Pemimpin Tertinggi Iran Ayatollah Ali Khamenei dan Presiden Masoud Pezeshkian sebelumnya menolak surat dan seruan Trump untuk perundingan nuklir sebagai penipuan dan intimidasi.
Namun juru bicara Kementerian Luar Negeri Iran Esmaeil Baghaei mengatakan tanggapan diplomatik sedang disusun.
"Sejauh ini, kami tidak punya alasan untuk mempublikasikan surat (Trump). Tanggapan kami terhadap surat ini akan dilakukan melalui saluran yang tepat setelah pemeriksaan menyeluruh," kata Baghaei dilansir Reuters, Senin, 17 Maret.
Juru bicara Iran mencatat sinyal yang bertentangan dari Washington yang menyuarakan kesiapan untuk perundingan sementara juga menerapkan sanksi baru terhadap ekonomi Teheran.

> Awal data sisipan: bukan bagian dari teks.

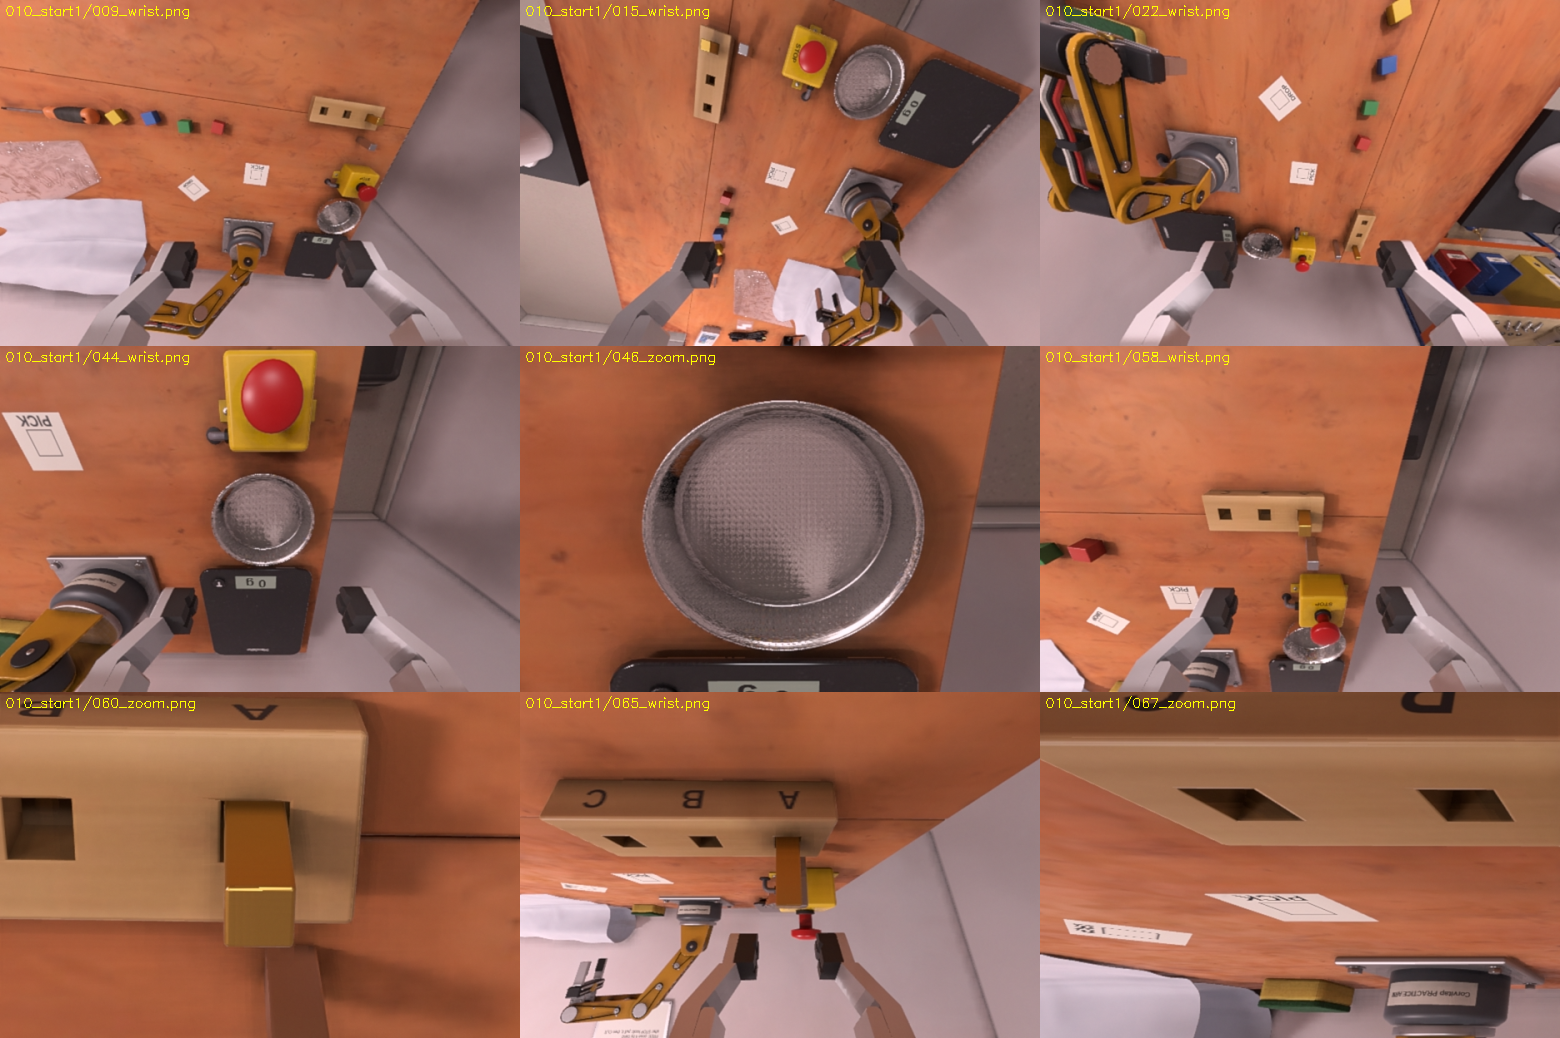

"Negosiasi diplomatik memiliki etiket di mana masing-masing pihak harus mengakui kepentingan pihak lain dan, yang lebih penting, percaya pada pemenuhan komitmen mereka," sambung Baghaei.
"AS tidak menghormati hal itu dan menggunakan kemungkinan negosiasi sebagai alat propaganda dan politik,” tegas dia.
Pada masa jabatan pertamanya, Trump menarik AS dari kesepakatan tahun 2015 antara Iran dan negara-negara besar yang telah menetapkan batasan ketat pada aktivitas nuklirnya dengan imbalan keringanan sanksi.
Setelah Trump menarik diri pada tahun 2018 dan memberlakukan kembali sanksi, Iran melanggar dan jauh melampaui batasan tersebut dalam pengembangan program nuklirnya.
Negara-negara Barat menuduh Iran berupaya mendapatkan senjata nuklir dengan memperkaya uranium hingga kemurnian 60%, di atas apa yang mereka anggap dapat dibenarkan untuk program sipil.
Teheran mengatakan pengembangan program nuklirnya adalah untuk tujuan damai dan bahwa mereka menghormati komitmennya berdasarkan hukum internasional.